Texas became the first state to pass a version of Cicero’s template legislation in 2021, and lawmakers say it was a direct response to Austin’s city council lifting its homeless encampment ban in 2019. (Austin’s encampment ban returned in 2021, after 57 percent of Austin residents voted for its reinstatement.)
In 2022, Tennessee became the first state to pass a bill that would make camping on local public land — like parks — a felony. Missouri likewise passed a Cicero-inspired law last year, that would criminalize sleeping on state-owned land. Missouri’s law allows the state’s attorney general to sue local governments that don’t enforce the ban.
This year lawmakers in Georgia and Arizona are debating passage of similar bills. Arizona’s was written by attorneys at the Goldwater Institute, a conservative think tank that has also filed a brief in support of the plaintiffs suing Phoenix officials for “the Zone” encampment.
While Republican lawmakers are advancing these bills on the state level, leaders in more liberal cities have also started to look for new tent-clearing solutions, including ones they previously would not have entertained.
In Portland, Oregon, for example, lawmakers voted in November to create several large sanctioned campsites for homeless individuals, and ban the more than 700 other encampments spread across the city. Sixty-eight percent of Portland voters support the idea, according to a poll commissioned by the Portland Business Alliance. In Sacramento, leaders recently approved new penalties for camping on sidewalks, and banned encampments near schools and daycares.

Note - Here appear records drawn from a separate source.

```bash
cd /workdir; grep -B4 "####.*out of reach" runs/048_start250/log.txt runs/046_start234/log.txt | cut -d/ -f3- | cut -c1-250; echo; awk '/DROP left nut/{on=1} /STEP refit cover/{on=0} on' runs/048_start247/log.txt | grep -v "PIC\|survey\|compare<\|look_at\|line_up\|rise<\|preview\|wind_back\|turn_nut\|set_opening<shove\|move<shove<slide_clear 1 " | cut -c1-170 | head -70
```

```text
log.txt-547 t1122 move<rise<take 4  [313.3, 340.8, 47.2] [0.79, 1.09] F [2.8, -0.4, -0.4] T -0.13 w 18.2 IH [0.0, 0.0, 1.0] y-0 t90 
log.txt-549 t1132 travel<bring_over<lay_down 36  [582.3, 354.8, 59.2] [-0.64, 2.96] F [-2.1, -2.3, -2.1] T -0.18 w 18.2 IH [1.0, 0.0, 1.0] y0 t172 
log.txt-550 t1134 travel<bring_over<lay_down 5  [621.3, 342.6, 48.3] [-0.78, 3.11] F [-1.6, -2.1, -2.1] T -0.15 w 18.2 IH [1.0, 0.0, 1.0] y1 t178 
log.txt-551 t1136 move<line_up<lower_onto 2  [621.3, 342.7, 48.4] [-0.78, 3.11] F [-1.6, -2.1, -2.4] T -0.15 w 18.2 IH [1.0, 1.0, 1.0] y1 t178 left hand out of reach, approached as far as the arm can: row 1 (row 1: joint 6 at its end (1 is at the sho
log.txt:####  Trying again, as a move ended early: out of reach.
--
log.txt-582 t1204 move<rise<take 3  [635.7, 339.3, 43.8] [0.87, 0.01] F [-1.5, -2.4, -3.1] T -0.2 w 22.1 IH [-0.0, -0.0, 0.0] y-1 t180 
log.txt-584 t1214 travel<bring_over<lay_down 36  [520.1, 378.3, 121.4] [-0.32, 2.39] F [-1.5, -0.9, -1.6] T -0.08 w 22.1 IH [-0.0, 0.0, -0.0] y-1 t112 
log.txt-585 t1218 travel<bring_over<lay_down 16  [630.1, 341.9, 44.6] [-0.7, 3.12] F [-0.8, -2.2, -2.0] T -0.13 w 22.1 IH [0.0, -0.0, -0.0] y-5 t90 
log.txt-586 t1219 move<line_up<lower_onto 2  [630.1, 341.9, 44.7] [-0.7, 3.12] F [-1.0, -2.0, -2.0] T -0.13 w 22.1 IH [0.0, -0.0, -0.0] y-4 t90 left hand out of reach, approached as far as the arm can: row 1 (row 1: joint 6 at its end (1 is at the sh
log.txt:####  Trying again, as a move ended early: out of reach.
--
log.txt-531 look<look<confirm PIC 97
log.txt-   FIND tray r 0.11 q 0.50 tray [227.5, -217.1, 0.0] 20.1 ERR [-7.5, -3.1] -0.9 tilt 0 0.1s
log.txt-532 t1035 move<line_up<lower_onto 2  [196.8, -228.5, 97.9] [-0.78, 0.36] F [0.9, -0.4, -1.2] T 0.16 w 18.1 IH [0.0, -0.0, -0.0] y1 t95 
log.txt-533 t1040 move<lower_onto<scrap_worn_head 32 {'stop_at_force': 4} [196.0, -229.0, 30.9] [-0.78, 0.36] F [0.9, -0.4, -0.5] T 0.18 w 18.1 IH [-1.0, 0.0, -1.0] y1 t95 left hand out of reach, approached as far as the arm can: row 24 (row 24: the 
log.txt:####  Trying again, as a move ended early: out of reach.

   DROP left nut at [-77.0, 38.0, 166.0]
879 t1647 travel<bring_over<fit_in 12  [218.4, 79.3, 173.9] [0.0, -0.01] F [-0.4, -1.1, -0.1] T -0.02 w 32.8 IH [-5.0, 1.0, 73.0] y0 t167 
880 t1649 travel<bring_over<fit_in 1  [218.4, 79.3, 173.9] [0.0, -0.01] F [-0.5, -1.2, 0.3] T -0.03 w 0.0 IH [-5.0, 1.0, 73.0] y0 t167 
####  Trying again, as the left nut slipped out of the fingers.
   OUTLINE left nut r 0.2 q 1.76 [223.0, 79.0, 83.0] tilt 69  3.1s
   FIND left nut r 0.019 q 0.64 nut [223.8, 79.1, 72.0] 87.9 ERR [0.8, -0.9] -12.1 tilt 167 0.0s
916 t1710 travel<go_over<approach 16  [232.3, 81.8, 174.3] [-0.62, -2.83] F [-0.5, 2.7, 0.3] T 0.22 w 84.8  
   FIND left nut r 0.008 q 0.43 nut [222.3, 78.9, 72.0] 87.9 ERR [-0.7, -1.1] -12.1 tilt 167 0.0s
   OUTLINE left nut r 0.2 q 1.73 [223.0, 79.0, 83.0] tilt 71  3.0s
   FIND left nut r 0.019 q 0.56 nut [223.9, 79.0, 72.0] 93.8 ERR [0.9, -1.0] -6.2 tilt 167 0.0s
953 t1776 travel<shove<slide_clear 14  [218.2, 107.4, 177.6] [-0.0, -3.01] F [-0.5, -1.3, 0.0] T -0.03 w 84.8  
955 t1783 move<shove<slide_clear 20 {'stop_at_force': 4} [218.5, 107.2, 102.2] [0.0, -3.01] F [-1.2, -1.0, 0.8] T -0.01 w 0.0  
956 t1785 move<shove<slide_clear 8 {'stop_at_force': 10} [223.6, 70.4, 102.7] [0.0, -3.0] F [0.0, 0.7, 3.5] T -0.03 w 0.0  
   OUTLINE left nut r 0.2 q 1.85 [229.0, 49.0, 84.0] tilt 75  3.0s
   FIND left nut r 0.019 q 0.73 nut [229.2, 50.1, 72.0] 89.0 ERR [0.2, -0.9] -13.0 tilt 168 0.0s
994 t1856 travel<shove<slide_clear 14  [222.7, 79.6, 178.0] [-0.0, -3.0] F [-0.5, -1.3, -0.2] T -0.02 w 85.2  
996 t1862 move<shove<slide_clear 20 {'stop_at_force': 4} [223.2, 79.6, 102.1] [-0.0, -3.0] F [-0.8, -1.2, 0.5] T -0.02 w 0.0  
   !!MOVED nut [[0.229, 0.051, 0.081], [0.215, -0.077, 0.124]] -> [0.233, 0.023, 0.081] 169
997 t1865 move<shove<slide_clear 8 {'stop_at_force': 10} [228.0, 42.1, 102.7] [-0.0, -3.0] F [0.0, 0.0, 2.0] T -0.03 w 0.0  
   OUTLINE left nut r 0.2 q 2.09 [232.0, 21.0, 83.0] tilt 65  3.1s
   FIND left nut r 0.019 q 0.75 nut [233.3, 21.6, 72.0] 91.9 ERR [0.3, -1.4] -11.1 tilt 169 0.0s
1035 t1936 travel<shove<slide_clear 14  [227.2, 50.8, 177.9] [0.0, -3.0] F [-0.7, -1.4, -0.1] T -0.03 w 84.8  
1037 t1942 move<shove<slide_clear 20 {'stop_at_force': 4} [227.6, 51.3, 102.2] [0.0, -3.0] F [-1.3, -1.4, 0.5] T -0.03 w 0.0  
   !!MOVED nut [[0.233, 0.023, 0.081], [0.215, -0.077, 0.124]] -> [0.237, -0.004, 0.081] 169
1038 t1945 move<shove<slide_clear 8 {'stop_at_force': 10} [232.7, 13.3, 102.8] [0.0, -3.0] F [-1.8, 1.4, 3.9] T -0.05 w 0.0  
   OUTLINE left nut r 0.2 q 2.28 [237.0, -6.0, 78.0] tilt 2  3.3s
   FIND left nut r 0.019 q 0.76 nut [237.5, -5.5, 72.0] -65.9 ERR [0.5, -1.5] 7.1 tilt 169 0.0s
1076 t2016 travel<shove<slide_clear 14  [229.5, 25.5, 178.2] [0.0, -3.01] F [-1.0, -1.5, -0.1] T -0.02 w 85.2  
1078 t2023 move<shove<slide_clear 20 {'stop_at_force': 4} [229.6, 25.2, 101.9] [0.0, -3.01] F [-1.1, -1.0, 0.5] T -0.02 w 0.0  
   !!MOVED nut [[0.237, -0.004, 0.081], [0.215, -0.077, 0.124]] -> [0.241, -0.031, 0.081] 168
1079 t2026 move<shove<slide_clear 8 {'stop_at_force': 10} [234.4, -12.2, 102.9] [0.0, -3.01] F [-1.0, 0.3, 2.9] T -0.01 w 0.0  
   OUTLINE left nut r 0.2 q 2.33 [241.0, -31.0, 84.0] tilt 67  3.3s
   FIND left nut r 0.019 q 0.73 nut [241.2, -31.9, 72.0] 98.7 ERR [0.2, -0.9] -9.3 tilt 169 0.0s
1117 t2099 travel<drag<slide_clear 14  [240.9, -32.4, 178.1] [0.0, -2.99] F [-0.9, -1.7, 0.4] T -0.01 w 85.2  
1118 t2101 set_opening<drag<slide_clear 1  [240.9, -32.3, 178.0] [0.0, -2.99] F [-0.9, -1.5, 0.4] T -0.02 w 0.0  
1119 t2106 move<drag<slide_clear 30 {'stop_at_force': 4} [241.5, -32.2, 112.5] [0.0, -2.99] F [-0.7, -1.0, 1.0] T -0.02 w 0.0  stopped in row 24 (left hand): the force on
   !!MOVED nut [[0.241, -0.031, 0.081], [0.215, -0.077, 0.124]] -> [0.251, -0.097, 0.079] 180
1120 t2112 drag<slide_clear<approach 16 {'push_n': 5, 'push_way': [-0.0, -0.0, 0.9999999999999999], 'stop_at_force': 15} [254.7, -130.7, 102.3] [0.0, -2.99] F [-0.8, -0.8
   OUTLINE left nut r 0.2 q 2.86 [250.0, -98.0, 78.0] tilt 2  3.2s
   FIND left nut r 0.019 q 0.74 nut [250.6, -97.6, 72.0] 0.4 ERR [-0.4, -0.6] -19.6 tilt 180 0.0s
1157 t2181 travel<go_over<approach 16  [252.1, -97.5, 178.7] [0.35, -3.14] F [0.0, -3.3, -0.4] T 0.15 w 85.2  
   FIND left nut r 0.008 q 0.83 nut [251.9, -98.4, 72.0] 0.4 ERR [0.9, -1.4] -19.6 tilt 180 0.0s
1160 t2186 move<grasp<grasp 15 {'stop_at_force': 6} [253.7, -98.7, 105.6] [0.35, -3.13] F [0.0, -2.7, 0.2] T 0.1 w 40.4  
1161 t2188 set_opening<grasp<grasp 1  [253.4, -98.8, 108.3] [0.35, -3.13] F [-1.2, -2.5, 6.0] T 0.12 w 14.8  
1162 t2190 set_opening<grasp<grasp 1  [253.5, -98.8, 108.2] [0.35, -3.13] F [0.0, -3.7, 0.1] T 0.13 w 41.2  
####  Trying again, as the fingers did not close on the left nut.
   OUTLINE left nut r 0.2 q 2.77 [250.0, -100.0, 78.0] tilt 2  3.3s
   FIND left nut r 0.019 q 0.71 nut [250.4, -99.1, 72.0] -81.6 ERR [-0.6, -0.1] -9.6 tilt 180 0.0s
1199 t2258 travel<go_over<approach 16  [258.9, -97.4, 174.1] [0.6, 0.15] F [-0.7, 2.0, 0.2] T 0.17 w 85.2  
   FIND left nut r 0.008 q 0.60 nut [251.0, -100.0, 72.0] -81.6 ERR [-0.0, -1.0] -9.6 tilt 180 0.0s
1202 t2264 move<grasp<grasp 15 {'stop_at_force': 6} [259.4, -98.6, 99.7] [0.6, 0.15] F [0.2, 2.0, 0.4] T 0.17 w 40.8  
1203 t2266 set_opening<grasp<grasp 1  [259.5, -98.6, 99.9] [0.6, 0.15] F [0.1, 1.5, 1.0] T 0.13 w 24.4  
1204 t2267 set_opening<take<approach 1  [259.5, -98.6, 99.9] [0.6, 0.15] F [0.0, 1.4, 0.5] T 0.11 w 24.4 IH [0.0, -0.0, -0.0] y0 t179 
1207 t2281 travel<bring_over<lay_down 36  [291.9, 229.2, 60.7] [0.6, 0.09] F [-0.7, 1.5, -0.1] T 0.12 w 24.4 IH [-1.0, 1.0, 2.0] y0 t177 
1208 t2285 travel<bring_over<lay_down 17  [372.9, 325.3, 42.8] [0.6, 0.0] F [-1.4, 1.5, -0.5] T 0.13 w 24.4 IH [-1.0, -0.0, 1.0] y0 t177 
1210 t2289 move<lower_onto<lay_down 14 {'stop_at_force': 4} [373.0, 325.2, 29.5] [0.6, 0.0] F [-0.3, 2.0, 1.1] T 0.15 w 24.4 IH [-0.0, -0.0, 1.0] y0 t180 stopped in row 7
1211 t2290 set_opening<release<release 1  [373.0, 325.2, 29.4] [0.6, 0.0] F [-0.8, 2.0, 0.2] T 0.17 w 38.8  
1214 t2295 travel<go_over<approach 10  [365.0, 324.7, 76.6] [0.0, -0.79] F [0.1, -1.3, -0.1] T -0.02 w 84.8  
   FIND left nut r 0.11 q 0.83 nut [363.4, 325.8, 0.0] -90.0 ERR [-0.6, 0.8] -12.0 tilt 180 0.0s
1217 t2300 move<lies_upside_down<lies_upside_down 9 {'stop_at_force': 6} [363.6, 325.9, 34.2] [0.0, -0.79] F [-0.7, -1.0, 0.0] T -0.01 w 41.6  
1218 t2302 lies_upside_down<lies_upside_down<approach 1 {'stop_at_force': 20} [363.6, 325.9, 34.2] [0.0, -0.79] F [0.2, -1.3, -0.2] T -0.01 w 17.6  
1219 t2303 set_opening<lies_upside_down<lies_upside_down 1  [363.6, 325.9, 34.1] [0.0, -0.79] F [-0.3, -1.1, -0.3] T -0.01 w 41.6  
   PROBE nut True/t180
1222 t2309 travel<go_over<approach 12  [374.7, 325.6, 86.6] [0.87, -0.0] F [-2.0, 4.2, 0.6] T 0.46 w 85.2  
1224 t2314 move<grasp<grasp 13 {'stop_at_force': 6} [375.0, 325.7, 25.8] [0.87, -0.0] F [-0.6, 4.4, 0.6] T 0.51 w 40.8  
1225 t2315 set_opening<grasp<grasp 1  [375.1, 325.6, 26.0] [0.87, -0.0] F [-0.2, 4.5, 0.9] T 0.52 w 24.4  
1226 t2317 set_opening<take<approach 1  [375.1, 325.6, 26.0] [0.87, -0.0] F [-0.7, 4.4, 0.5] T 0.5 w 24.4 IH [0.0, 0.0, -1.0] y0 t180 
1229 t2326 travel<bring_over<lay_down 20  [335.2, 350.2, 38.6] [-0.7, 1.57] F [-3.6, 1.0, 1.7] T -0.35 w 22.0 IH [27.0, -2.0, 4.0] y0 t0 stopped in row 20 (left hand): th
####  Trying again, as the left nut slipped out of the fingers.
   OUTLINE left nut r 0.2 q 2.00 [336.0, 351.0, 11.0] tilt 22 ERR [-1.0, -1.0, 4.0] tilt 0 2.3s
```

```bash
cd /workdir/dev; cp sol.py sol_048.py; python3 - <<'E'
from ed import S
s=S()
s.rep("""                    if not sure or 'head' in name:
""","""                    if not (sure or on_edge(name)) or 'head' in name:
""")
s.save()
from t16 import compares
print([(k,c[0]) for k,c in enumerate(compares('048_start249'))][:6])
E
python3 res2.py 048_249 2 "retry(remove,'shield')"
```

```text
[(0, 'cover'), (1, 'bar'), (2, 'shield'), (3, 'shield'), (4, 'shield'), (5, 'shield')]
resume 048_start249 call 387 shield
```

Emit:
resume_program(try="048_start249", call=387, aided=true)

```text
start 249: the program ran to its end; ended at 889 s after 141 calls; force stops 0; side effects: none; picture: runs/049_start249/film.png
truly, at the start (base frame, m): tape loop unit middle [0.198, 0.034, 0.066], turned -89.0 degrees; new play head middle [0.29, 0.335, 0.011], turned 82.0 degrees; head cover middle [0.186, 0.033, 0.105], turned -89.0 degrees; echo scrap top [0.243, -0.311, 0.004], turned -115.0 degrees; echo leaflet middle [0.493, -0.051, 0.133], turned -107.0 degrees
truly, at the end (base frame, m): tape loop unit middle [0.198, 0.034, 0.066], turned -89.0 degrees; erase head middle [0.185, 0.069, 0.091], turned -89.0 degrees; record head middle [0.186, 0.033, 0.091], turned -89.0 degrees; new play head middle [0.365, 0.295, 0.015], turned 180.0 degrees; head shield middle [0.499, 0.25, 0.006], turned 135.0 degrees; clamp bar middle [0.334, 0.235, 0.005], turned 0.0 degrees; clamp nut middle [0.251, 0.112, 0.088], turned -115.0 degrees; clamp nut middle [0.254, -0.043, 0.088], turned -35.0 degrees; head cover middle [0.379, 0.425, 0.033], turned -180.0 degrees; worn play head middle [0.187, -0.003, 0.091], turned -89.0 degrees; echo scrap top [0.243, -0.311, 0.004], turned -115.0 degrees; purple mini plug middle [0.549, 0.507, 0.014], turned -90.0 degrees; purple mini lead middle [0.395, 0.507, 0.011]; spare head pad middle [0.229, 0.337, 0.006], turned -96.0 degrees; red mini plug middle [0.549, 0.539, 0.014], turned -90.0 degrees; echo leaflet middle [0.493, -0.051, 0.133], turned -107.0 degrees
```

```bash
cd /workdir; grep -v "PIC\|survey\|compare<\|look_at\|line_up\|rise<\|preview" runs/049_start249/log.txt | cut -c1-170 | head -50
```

In San Francisco, leaders pioneered a model known as “navigation centers” — places unhoused people can go with fewer barriers to entry than traditional shelters. At the indoor navigation centers, individuals can connect with intensive case management and receive help with finding permanent housing. These centers have been deemed relatively successful even though the city hasn’t been able to stop the flow of more people into homelessness.
More than a dozen other liberal cities have since adopted San Francisco’s navigation center model, including Seattle and Houston. Supporters of these low-barrier spaces see them as very different from the sanctioned camping sites backed by the Cicero Institute, and a more welcoming option for many people wary of traditional shelters.
On her first day in office in December, Los Angeles Mayor Karen Bass declared a city emergency over homelessness, announcing a new plan to tackle encampments. The plan essentially consists of creating navigation centers to close encampments and connect homeless individuals with services and housing. But the challenge will be actually finding enough housing. Last year LA had nearly 42,000 people living on the streets, mixed with a growing housing affordability crisis.
Practically speaking, city officials recognize they are also fighting for their own careers. Homelessness, and how to handle it, has become one of the most salient political issues in recent elections in liberal cities like Portland, San Diego, Seattle, and Austin. Republicans have cast Democrats as incompetent and feckless when it comes to addressing the crisis. The public, across the political spectrum, wants elected officials to take some sort of action.
Marc Eichenbaum, the special assistant to Houston’s mayor on homeless initiatives, said when his city received its federal pandemic aid, they knew they wanted to launch a more proactive response to tent encampments. “We’re interested in solving it, not managing it,” he said. “There is an opportunity for homeless systems and providers to demonstrate to the public that housing-first is the answer to encampments.”